Opinión

El gol más feliz

Alba Noguerol

Tal vez sea cierto su verso: “No se debería abandonar una casa: se llena de fantasmas”. Pero allí estábamos arrobados escuchando a Rafael. Su decir lento, como musical, inevitablemente argentino. Ay, sólo un gran poeta de La Plata, sí señor, puede permitirse en medio de su recital poético decir: “Sepan que mi otra gran pasión es mi equipo el Estudiantes de La Plata”. Sonreímos todos y añadió: “Que sepan que mi equipo ha sido campeón del mundo en 1968 contra el Manchester United”.

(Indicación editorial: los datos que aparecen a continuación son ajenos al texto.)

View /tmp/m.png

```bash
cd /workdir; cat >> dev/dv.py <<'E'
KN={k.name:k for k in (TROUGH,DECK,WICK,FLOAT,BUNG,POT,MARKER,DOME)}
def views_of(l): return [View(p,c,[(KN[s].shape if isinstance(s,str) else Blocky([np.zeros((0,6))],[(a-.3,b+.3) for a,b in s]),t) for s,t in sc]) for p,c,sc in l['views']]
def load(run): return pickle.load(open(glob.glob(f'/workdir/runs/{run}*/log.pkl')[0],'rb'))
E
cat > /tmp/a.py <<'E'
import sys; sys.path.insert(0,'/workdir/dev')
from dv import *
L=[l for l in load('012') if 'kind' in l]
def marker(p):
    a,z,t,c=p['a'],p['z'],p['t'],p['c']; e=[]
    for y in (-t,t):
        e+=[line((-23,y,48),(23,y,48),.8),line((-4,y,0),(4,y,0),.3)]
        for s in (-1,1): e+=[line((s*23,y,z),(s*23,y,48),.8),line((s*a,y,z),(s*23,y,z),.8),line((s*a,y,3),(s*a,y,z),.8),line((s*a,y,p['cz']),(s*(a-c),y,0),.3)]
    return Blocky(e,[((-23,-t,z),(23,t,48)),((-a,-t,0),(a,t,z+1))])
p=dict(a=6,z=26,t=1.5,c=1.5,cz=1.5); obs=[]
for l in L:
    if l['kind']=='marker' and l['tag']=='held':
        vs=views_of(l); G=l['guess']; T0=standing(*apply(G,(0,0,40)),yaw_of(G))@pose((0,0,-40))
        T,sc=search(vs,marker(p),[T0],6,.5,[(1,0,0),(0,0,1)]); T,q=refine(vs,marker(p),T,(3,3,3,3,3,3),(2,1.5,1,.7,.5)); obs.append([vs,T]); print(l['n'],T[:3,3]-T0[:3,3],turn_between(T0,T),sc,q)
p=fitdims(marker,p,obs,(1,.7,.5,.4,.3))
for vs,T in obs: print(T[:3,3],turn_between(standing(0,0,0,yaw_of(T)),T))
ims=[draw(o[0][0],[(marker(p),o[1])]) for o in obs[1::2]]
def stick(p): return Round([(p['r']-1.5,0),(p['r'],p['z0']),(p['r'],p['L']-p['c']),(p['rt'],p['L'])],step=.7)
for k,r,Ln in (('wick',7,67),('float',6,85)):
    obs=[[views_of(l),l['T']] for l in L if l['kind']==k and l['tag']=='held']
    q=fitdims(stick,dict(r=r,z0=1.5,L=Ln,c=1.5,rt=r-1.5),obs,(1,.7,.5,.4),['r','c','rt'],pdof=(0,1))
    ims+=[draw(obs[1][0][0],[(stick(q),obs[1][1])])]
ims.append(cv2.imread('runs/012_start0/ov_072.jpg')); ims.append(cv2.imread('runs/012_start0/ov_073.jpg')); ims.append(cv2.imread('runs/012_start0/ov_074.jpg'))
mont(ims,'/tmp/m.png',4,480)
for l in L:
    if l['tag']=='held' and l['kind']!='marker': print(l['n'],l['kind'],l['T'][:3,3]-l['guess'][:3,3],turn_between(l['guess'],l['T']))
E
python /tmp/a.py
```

Rafael, descendiente de estos lares, vino a la búsqueda de sus señas de identidad en el pueblo de Rande. Recitó como una plegaria y sentí un sortilegio: me vi dentro, en el gran barco, 1870, rodeado de aquellos hombres curtidos que se asentaron en las bodegas pensativos, tal vez tristes. Partían hacia Buenos Aires. Créeme, vi entre ellos al mismo hombre que vio el poeta con la rueda de afilar por la calle de La Florida.

Tiempos de hambre. Siempre parten los mejores. Mientras recita, seres espectrales me rodean en la bodega del barco. Son soñadores y valientes. Quién les habrá dicho que allá en otro continente lejano, caminas y dices por ejemplo “manzana”, y la manzana aparece en tu mano. Dices “mujer” y brazos húmedos rodean tu cuello.

Vi un viajero pálido, parecía haber desertado de la Santa Compaña. Allá al fondo, un hombre tocaba la gaita. Se acercó el abuelo de Rafael, con su voz de capitán le ordenó: “Cállate que nos haces llorar”.

Contemplé a los que los dioses protegían. A los que acompañaba el mal fario. Observé a algunos, pocos: les crecería el dinero en las manos. Regresarían a la aldea con coches aparatosos, traje colonial y altivos. Vi a un tipo que iba a ser estrella de fútbol. También a individuos recios: “Mi patria serán tus brazos, Argentina”.

La magia no se iba. Supe de un hombre que reposaría en una tumba sin nombre. Contemplé al pelotón de los que se enriquecieron, de los que mendigaron y a uno lleno de morriña que se apostó la vida a la ruleta rusa en un tugurio de Rosario. Vi a un tipo que se hizo predicador. Escuché al abuelo de Rafael decir que no temía: “Conozco las señales, donde el río se volverá peligroso, conozco los atajos de los puentes”.

Intermitentemente me emocioné al escuchar los versos del poeta: “Ahora soy yo quien no tiene consuelo”. Hubo momentos en que me estremecí. Toda la emigración estaba en aquel verso: “Es como ver lágrimas./ Algo que acaba de caer,/ pero penetra muy hondo, y allí se queda”. 

Sacudí la cabeza, huyeron los espectros, recitaba Rafael Felipe Oteriño: el poeta laureado de La Plata. Vino a la búsqueda de la fuente donde su abuela llenaba su cántaro. Ay, y de la casa que había construido su abuelo, la misma que él volvió a edificar en tierras argentinas.

El destino lo acercó a Maribel, que le dijo: “¿Dónde perdiste la ‘i’ de Outeiriño?” Y le llamó “primo”. Le ayudó a encontrar en Rande los restos y “los muros que hoy se cubren de un musgo espeso”. “Es como ver lágrimas”, dijo el poeta.

No son pocos los que vuelven sólo para ver dónde nacieron los suyos. Recitaba Rafael: “En estas paredes hubo nieve./ Estas ventanas guardaron sus cuerpos más de un invierno./ Esta puerta se abrió a mi paso antes de que naciera./ Esta casa fue mi casa”.

Inevitablemente hablamos de Borges, al que ambos amamos. No me atreví a reñirle: “Como en el maestro, no veo en tus versos huellas de poetas españoles. Están Elliot, Rimbaud, y los ingleses”. Probablemente él se reiría cómplice: “¿Sabes?, Borges solía decir que Lorca era un andaluz profesional”. 

(Cuando se iba le pregunté quién había marcado aquel gol en que La Plata, su ciudad, fue la más feliz del mundo. Me respondió bajo, muy bajo, como viéndolo una vez más: “Fue ‘la Bruja Verón”.